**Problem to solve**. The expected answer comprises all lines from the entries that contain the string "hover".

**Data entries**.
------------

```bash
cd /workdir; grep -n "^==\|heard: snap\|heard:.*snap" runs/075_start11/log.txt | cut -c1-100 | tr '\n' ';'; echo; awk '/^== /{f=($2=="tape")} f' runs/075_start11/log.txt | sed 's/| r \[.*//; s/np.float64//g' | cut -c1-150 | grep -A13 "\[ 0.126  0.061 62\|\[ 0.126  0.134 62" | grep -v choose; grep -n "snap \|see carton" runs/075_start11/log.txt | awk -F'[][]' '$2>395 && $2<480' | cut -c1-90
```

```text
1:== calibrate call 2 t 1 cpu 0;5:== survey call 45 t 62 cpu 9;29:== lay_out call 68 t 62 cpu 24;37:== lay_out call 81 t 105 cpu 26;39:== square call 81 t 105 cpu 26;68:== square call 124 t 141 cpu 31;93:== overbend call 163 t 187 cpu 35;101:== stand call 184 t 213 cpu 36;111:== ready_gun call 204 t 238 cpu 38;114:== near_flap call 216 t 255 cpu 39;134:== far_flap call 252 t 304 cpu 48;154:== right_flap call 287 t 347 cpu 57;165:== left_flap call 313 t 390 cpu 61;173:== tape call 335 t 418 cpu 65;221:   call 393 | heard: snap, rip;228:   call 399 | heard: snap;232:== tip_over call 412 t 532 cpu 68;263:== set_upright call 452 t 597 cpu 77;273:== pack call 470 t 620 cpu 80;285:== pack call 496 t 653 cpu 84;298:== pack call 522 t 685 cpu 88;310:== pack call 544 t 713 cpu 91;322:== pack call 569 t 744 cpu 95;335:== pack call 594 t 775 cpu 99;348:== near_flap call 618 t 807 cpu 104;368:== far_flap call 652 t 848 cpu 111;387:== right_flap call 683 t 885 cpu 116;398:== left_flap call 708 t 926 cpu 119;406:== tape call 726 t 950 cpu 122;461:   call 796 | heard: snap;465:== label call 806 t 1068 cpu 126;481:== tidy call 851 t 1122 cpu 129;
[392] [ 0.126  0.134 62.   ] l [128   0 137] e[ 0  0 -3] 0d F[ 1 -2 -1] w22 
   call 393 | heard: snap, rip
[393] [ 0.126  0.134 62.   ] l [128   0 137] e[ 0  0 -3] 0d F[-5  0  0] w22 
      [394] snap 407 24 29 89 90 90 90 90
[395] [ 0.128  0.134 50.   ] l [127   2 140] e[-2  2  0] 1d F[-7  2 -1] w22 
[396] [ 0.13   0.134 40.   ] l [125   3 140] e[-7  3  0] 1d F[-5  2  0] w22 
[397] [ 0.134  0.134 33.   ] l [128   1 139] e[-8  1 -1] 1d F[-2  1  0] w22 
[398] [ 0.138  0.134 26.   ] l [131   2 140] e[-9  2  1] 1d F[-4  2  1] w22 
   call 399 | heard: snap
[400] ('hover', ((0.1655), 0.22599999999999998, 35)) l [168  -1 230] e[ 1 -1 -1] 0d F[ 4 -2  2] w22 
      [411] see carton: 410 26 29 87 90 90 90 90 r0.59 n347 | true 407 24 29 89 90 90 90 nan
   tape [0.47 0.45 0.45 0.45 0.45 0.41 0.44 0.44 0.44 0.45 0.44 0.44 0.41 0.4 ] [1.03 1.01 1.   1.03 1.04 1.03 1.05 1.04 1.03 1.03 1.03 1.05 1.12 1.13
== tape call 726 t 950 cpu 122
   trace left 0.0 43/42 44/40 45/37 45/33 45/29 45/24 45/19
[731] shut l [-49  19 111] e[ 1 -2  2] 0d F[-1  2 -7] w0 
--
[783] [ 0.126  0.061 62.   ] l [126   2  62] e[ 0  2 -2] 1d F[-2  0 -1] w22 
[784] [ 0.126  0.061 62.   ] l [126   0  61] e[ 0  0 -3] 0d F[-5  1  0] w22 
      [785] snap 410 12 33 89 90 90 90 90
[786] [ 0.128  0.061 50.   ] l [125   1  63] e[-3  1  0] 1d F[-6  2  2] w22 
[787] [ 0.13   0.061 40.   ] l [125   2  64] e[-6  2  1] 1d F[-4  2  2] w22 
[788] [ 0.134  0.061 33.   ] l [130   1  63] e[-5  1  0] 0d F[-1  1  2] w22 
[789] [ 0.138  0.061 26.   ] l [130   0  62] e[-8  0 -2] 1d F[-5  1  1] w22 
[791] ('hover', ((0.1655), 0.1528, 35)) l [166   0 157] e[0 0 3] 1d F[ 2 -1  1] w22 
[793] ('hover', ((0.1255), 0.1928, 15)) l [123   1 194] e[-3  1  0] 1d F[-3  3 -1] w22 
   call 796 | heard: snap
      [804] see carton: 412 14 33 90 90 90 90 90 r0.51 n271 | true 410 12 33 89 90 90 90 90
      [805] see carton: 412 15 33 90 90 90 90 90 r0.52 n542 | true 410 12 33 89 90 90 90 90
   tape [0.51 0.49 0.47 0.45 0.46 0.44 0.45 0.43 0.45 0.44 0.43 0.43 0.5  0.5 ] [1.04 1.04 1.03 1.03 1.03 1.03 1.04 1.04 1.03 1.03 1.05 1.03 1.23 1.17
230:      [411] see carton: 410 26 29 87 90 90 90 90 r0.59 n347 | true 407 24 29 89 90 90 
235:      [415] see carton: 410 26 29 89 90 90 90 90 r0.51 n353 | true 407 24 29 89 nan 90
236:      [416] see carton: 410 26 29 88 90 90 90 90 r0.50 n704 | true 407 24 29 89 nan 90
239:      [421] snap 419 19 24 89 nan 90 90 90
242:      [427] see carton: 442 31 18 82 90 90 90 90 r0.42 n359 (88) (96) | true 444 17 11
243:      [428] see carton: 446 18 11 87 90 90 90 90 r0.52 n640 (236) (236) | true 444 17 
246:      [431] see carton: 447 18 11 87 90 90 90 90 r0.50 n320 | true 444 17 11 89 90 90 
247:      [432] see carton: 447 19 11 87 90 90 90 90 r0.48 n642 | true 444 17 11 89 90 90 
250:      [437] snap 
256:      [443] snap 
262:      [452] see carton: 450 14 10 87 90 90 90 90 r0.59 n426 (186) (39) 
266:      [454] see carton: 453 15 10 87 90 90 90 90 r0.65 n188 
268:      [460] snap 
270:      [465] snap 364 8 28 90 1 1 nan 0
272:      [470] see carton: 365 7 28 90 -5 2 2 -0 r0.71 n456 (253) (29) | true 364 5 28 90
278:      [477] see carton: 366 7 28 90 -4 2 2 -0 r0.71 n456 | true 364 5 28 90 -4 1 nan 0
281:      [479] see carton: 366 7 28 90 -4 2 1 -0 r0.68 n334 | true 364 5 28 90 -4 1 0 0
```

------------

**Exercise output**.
[400] ('hover', ((0.1655), 0.22599999999999998, 35)) l [168  -1 230] e[ 1 -1 -1] 0d F[ 4 -2  2] w22 
[791] ('hover', ((0.1655), 0.1528, 35)) l [166   0 157] e[0 0 3] 1d F[ 2 -1  1] w22 
[793] ('hover', ((0.1255), 0.1928, 15)) l [123   1 194] e[-3  1  0] 1d F[-3  3 -1] w22 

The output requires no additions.